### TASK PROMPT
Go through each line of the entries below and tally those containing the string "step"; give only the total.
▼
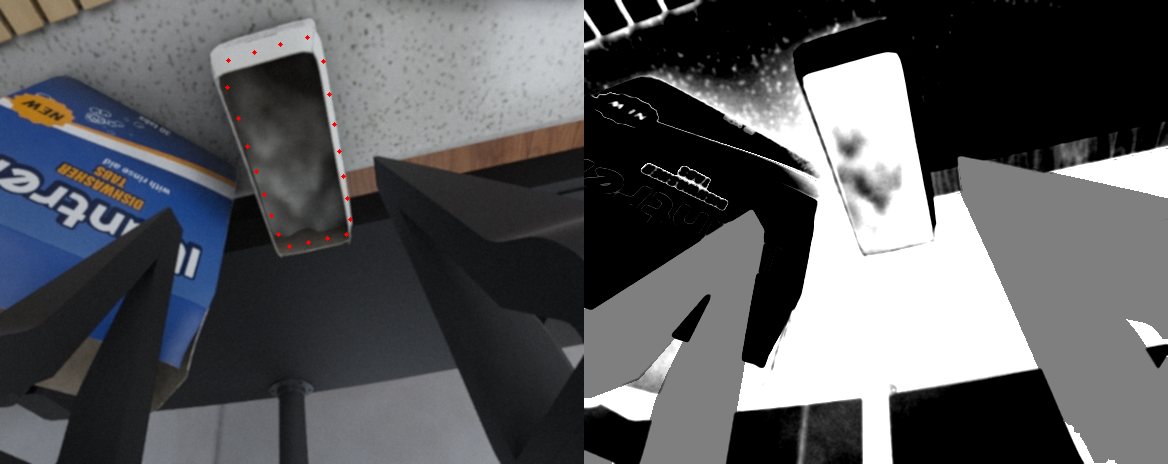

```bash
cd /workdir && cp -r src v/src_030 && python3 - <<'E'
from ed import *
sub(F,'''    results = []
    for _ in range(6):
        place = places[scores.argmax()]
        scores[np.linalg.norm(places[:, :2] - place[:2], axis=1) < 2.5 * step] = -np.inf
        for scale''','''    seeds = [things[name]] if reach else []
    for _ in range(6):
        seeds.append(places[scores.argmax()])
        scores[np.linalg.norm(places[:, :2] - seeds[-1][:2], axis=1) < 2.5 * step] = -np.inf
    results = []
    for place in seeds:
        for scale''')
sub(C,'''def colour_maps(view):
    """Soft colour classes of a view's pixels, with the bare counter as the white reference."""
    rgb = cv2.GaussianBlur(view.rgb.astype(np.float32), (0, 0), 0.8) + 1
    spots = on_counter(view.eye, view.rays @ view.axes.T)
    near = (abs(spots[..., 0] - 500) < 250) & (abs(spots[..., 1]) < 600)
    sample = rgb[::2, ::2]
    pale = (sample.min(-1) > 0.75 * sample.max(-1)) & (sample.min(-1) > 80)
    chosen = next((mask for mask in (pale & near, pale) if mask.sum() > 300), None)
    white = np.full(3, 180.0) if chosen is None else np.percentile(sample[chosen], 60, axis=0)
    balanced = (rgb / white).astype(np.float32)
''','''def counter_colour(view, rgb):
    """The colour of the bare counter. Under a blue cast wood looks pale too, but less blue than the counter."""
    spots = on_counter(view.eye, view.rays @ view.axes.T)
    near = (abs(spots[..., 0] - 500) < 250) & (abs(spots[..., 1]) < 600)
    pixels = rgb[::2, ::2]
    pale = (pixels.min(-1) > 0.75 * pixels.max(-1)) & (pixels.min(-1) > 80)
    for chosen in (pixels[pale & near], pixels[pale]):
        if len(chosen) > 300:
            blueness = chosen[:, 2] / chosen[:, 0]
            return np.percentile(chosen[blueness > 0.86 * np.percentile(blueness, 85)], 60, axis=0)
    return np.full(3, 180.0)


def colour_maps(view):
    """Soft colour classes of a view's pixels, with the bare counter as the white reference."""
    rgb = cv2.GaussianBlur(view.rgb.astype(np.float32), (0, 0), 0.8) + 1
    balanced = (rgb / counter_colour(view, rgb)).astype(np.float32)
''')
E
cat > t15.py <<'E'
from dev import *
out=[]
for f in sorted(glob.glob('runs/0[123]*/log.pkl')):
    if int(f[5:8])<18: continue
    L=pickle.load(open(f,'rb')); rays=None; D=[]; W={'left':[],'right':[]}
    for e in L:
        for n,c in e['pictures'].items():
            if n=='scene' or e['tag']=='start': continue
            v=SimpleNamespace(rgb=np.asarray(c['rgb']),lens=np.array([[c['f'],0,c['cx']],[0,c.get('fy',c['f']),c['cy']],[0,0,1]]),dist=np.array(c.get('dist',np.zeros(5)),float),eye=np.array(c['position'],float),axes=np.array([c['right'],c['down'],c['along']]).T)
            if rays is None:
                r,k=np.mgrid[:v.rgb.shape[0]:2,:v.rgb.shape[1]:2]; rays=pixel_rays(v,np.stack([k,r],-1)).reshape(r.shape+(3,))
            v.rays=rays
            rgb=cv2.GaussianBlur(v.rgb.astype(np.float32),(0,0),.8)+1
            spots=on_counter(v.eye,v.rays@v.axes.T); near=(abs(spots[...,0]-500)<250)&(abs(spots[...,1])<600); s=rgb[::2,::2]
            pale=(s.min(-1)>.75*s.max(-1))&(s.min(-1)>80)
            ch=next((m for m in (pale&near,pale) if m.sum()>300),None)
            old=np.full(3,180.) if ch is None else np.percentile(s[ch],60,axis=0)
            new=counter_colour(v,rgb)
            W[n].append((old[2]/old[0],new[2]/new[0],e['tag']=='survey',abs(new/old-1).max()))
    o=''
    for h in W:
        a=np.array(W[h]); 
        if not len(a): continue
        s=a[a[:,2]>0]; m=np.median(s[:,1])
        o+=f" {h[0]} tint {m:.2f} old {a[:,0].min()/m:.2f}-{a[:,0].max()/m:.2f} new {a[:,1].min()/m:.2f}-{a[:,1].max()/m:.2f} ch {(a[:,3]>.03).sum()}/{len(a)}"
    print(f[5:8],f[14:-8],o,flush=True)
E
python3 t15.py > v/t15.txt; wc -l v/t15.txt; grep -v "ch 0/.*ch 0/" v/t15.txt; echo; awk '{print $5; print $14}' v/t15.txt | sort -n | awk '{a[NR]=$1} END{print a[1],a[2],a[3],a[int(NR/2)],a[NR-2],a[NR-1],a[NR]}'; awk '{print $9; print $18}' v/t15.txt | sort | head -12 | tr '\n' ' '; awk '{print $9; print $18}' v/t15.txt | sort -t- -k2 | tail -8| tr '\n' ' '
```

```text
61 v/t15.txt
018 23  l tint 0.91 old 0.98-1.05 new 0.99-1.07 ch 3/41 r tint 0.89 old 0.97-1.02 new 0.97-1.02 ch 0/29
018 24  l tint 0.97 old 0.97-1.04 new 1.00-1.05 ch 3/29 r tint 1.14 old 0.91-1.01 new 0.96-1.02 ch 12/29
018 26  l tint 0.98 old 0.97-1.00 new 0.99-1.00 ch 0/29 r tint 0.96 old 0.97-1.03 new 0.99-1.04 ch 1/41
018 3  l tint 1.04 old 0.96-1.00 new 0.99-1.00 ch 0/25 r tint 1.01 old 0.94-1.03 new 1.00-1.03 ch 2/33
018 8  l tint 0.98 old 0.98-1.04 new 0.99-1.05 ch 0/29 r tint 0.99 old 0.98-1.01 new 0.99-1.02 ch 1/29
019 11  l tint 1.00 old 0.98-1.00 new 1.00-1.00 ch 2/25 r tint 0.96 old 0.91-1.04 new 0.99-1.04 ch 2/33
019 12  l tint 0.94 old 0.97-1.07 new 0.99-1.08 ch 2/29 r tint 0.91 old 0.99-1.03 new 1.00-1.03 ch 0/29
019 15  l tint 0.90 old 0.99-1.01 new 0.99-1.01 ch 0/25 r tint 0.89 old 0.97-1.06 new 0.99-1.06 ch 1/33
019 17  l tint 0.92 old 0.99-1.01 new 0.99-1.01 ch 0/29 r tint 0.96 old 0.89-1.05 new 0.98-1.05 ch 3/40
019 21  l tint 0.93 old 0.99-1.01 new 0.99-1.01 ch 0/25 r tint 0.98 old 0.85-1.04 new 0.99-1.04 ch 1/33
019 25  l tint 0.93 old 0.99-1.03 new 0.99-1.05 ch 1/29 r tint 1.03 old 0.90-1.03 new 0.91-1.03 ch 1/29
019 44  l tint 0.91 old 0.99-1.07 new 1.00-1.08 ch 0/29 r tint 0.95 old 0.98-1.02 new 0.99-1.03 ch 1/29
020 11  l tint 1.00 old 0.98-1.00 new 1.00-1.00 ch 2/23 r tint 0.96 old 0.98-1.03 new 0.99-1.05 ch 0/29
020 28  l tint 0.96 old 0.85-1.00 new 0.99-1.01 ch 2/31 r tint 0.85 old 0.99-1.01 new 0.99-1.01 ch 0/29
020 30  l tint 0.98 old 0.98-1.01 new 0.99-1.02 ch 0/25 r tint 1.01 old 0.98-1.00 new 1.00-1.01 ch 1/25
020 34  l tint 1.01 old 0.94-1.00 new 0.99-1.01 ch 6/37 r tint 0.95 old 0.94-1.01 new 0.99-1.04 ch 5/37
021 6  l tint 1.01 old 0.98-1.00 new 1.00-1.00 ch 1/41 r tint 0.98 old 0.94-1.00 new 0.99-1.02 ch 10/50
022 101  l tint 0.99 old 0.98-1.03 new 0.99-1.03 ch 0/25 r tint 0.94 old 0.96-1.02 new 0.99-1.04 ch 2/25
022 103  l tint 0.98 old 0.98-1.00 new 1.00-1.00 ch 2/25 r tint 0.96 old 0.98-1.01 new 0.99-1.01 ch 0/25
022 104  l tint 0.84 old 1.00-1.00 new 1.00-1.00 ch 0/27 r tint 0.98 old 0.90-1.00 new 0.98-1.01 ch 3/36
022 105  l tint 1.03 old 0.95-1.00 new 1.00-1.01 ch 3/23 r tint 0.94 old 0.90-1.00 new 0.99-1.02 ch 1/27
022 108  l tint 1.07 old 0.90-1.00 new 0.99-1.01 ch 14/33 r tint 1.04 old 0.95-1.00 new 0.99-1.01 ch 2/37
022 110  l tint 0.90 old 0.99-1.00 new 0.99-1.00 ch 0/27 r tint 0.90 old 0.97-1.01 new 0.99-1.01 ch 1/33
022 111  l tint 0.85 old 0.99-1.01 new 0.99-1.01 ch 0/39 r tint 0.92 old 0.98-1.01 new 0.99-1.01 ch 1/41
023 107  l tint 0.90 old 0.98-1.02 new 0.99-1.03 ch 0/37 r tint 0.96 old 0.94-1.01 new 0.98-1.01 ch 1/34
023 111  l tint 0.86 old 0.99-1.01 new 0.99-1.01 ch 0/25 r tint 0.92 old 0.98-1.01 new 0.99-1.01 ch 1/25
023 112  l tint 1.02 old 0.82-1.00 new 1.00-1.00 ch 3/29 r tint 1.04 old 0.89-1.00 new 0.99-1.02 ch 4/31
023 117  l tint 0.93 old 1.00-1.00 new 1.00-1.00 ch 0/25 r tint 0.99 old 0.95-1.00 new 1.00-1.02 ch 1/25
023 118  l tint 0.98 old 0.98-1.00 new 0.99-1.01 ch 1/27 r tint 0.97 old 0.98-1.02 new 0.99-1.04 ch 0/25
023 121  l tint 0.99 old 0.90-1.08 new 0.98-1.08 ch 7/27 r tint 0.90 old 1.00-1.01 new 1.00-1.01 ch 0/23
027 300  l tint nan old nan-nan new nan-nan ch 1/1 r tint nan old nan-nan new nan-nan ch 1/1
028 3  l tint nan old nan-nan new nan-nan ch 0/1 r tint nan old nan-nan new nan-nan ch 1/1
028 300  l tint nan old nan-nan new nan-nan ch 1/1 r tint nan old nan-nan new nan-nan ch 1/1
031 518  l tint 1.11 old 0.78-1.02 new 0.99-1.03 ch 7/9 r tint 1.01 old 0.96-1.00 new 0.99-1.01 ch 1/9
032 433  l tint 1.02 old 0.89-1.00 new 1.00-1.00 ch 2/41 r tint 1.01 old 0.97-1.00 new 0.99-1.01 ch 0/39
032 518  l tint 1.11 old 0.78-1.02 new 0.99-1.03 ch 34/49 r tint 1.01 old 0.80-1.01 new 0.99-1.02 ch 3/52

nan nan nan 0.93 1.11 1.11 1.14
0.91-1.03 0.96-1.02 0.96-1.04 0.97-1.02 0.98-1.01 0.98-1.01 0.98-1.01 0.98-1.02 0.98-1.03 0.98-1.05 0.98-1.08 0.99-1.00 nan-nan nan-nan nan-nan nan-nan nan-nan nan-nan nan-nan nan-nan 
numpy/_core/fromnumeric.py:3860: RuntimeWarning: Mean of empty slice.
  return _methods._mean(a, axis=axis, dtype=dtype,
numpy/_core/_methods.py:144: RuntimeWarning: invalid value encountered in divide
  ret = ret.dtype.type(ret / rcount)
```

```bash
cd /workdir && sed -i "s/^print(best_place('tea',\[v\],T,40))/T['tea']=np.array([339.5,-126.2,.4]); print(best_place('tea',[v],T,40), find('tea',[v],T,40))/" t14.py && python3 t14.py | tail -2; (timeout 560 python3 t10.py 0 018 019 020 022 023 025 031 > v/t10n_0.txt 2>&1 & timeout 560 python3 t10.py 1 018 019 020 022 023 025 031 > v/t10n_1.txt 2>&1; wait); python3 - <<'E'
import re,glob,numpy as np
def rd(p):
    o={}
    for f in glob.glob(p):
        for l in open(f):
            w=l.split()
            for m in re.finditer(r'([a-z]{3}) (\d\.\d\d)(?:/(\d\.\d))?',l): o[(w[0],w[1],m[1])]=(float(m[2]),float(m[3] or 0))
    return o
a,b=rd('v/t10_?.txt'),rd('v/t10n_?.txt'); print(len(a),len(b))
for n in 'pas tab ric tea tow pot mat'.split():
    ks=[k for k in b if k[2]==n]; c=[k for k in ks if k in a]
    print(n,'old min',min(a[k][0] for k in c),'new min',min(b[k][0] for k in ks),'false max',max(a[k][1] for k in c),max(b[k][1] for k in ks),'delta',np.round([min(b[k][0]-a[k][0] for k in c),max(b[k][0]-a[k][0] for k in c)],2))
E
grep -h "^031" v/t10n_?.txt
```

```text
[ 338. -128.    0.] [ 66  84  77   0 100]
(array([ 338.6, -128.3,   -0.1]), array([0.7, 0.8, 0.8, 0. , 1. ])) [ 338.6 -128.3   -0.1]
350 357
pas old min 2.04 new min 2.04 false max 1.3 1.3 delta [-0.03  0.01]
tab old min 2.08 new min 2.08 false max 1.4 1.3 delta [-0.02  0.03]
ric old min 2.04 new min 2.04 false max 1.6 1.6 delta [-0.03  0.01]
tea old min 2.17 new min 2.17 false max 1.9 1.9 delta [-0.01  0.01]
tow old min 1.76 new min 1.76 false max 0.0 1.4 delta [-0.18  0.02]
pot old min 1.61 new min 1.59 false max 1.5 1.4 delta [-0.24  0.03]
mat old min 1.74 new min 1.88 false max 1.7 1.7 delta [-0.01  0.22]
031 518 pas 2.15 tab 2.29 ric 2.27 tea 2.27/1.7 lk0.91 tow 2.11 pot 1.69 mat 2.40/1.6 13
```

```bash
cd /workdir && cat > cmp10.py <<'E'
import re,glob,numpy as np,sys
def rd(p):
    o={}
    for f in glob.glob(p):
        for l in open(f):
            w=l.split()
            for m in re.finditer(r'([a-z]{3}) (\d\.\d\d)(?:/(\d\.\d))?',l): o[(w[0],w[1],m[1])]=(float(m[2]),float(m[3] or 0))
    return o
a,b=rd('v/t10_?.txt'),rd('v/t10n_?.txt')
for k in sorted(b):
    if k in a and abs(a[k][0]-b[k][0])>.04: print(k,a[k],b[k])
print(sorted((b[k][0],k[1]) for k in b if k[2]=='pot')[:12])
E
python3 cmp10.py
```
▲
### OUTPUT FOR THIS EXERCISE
2